O primeiro volume das obras do poeta brasileiro que foi comparado a Rimbaud
IVO BARROSO
Para efeito de inventário: esta é a quarta
edição de "O Homem e Sua Hora", primeiro dos cinco volumes da obra completa de Mário Faustino (1930-1962), organizada pela professora Maria Eugênia
Boaventura, da Universidade Estadual de
Campinas. Em abril próximo sairá o segundo, "De Anchieta aos Concretos",
com parte dos ensaios de crítica literária
do autor. Virão depois os volumes referentes à sua atividade jornalística de divulgador de poesia e o aparato crítico e
referencial sobre o poeta e sua obra.
A primeira edição dessas poesias saiu
em 1955, pela Livros de Portugal, ainda
em vida do autor, que contava à época 25
anos, a maior parte dos poemas escrita
aos 23. A ela seguiu-se, quatro anos depois de sua morte, a da editora Civilização Brasileira, com o título "Poesia de
Mário Faustino", com introdução de Benedito Nunes, um de seus mais fiéis amigos e dedicado curador de sua obra,
acrescida de um depoimento de Paulo
Francis, que conviveu com Faustino nos
agitados tempos do "Suplemento Dominical do Jornal do Brasil", do semanário
político-humorístico "O Pasquim" e da
revista "Senhor". Incorpora, além do
elenco da primeira edição, 34 esparsos e
inéditos.
A terceira edição, desta vez pela Max Limonad, em 1985, igualmente organizada
e prefaciada por Benedito Nunes, com o
título "Poesia Completa/ Poesia Traduzida", enriquece as anteriores com a transcrição de cerca de 40 poemas traduzidos.

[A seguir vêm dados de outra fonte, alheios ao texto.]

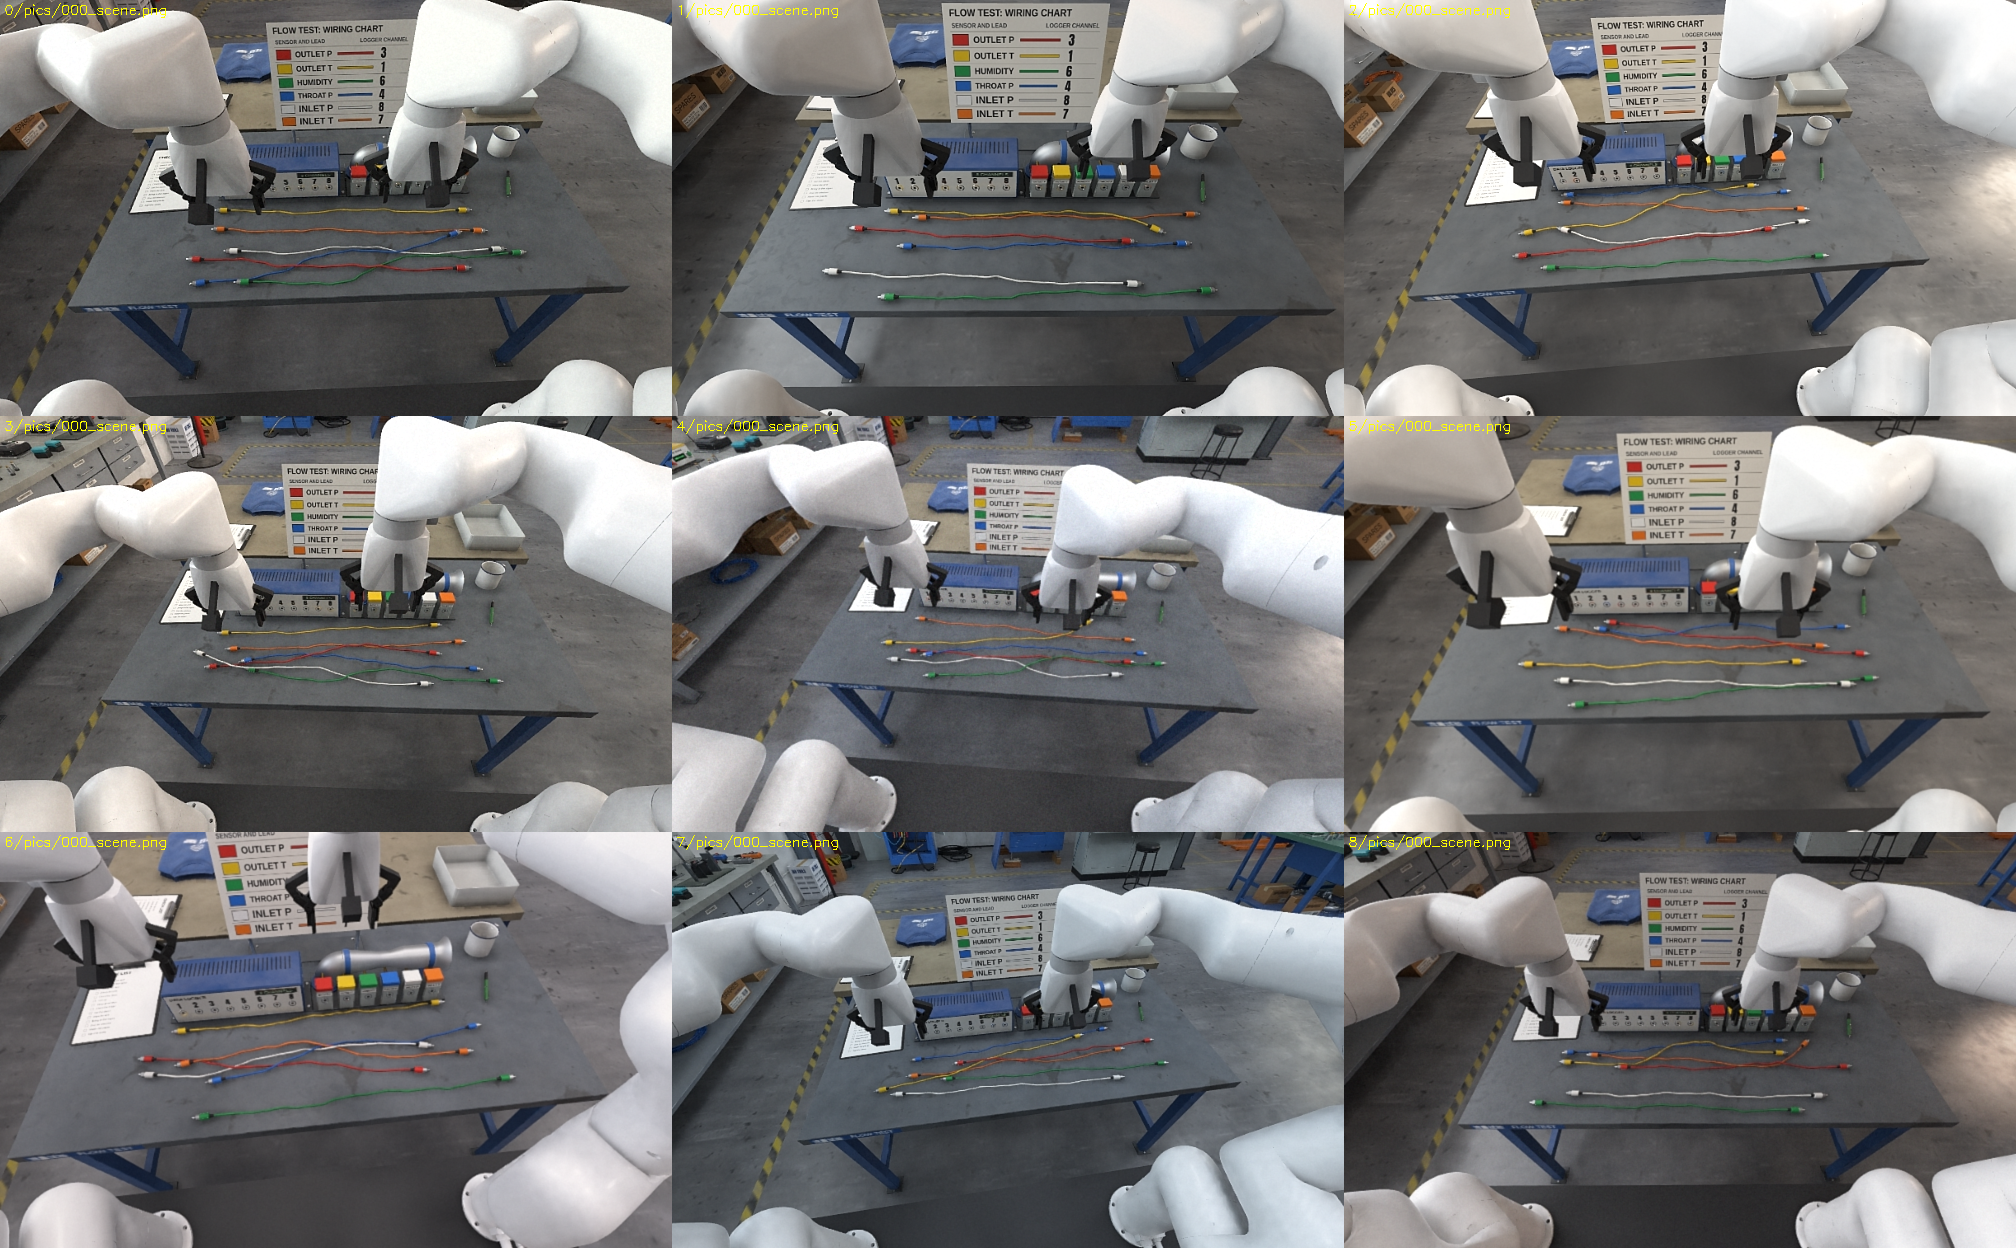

Além dessas edições, cabe mencionar o
volume "Poesia-Experiência", publicado
pela Perspectiva, em 1977, devido ao
mesmo organizador, em que recolhe boa
parte das seções que compunham a página mantida pelo poeta no "Suplemento
Dominical do Jornal do Brasil" com
aquele mesmo título.
Bagagem intelectual
Avaliando agora o patrimônio, temos
que o aparecimento da obra completa, a
começar por esta quarta edição de "O
Homem e Sua Hora", 17 anos após a última, impunha-se por vários motivos: as
anteriores se haviam totalmente esvanecido, as novas gerações estavam sem referências quanto à verdadeira importância
do autor e de suas realizações no campo
poético e careciam ainda de um corpus
crítico capaz de orientá-las na devida
apreciação tanto do momento em que a
obra surgiu quanto de seu significado nos
dias atuais.
Desde já concorre enormemente para a
depuração de tudo isso o texto introdutório da professora Maria Eugênia Boaventura, que, numa linguagem direta (preconizada por Faustino em seus ensaios literários), "despida de jargões técnicos e de
pompa", consegue "dimensionar a bagagem intelectual desse jornalista" que foi
"o centro de referência e de aglutinação
dos valores jovens" de seu tempo.
A ênfase que em geral incide sobre a
obra jornalística de Faustino, no diapasão da maioria de seus analistas também
presente nesta edição, não exclui dela
contudo uma avaliação das qualidades
poéticas do autor, reconhecendo em "O
Homem e Sua Hora" um momento de renovação dos valores consagrados na literatura brasileira por ocasião de seu aparecimento.
Para os de minha geração (a mesma de
Faustino), sua poesia era realmente nova,
pois, embora o vírus rilkiano já se tornasse endêmico na chamada Geração de 45,
o culto a Pound e Eliot estava ainda circunscrito a dois ou três representantes de
nossa intelligentsia. Faustino, além de
"ensinar" as novas tendências poéticas
em seus "Diálogos de Oficina", mostrou
o que eram essas técnicas na prática do
verso -carregando em sua esteira praticamente todos os poetas novos que se iniciavam no propósito de aprender, de trabalhar o verso, de praticar a tradução para adquirir cabedal de erudição que lhes
permitisse participar da atividade poética
como elemento criador e modificador da
linguagem.
Poeta carismático
Equivale dizer com isto que ele representou de fato a figura do "condottiere"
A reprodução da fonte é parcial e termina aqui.